Why would Oxbridge educated Starmer want to end his elitist advantage over non university educated Farage and non Oxbridge educated Badenoch?
You can buy 3D printer files online that you then send to your own 3D printer to create so I'd say technically, you can get stuff delivered online.
You still can't even then print a pizza off even with a 3D printer
I never said you could. You can get delivered to your printer any number of unedible plastic shite, bought online and delivered to your printer, so not far off your average corporate pizza chain.
Actually it's only a matter of time.
Printing of foodstuffs is quite doable. Making them taste good will take a little longer
The Universities and Colleges Employers Association (UCEA) are offering 1.4% for university lecturers (i.e. below inflation). The union is recommending strike action.
Why would anyone us Royal Mail????? target for first class now only 90pc and second class will turn up when they can fit it in...
Why would anyone use snail mail?
Emails are free and instantaneous.
I don't think I've posted any letters in years, only parcels.
To send a birthday card, Christmas cards, postcards etc. Lots of companies still use it for bills.
Plus of course Royal Mail also send parcels and are the only company with the network to cover even the most remote rural areas, even Amazon use Royal Mail for the final mile and the only company that provides the universal service obligation so it costs the same to post to a rural hamlet as an inner city
I'm curious if there's an age split on the sending of cards. The only people I know who send cards nowadays are either old people, or young fogies who are old at heart.

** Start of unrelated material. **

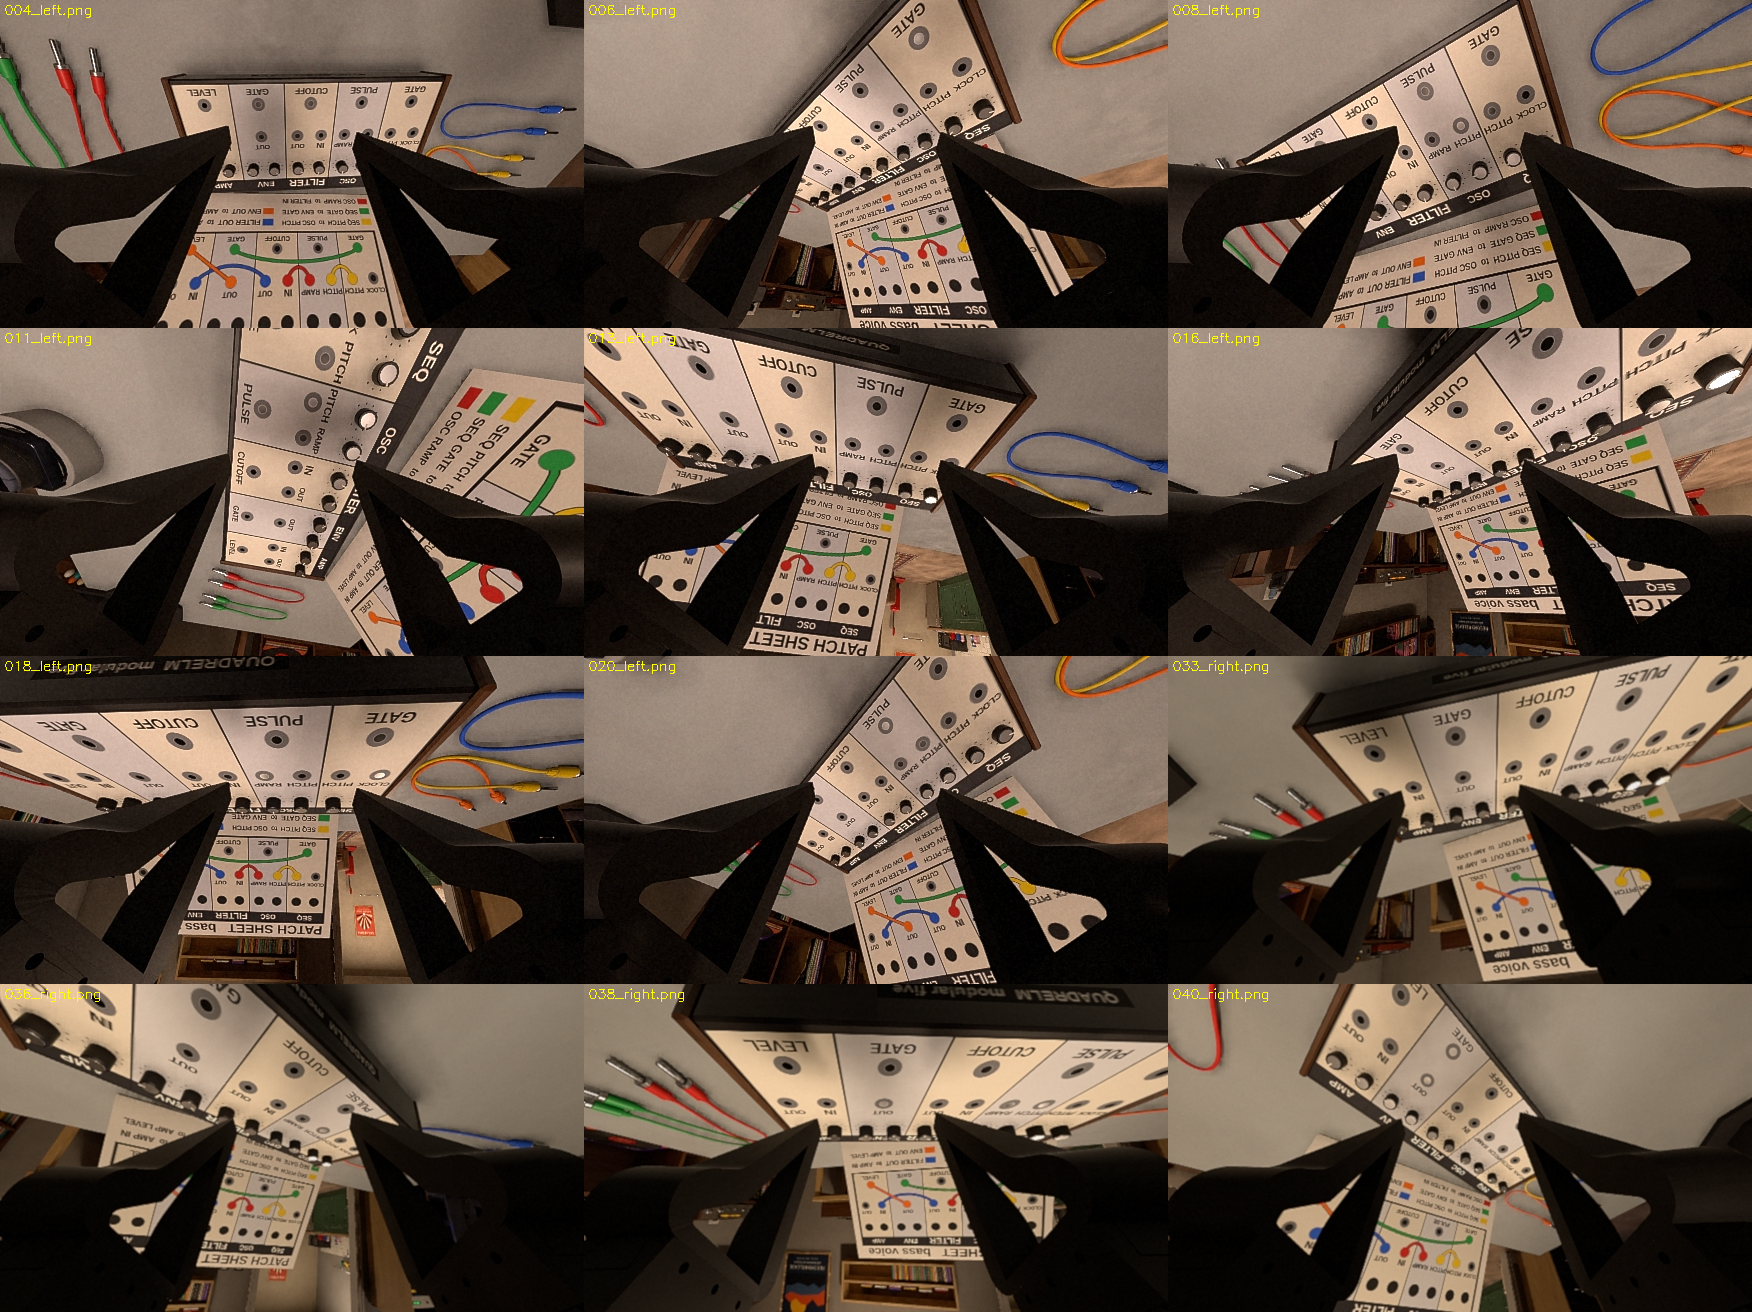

My wife and I don't send or expect cards, with the exception of family living overseas. The only people we get cards for are people whom we're close enough to see in person to celebrate their birthday/Christmas and we'll give the cards in person then.
If you're not close enough to see them in person, why send a card?
Don't send postcards to anyone. My wife will upload pictures to Facebook which family and friends can keep in touch with. I mostly just don't bother.
Yes so older people still send cards and will use RM to send them. I tend to send online Christmas cards now and put holiday pictures on Facebook too but my parents still send Christmas and birthday cards and postcards by post. I also send birthday cards by post still and if the friend or relative having the birthday is not nearby and it is not a big birthday we won't see them in person for it
My family have stopped sending all cards
We tend to express happy birthday, anniversary etc on our Whats app or facebook pages
Most everything we do today is by e mail and bcs payments
Indeed my daughters house sale and purchase, plus survey is done entirely by e mail
We receive virtually no post and to be honest, for a couple of oldies, we are quite proud how we have embraced modern tech communications
You still can't send parcels online
Yes, you can
Many parcel companies offer an online service to book and collect from your home
So as I said you can't send parcels online, you have to get them collected and delivered even on that example
What a bizarre response
As has been said by other posters you book online and it is collected
Amazon is an online company who deliver to your door
Are you saying they are not an online business
I really do wonder about your thought processes
So as I said the parcels are not sent online are they? You cannot send a parcel over the internet it has to be collected and delivered by hand
By hand to your door is online.
You don't need to go to a shop/post office/postbox.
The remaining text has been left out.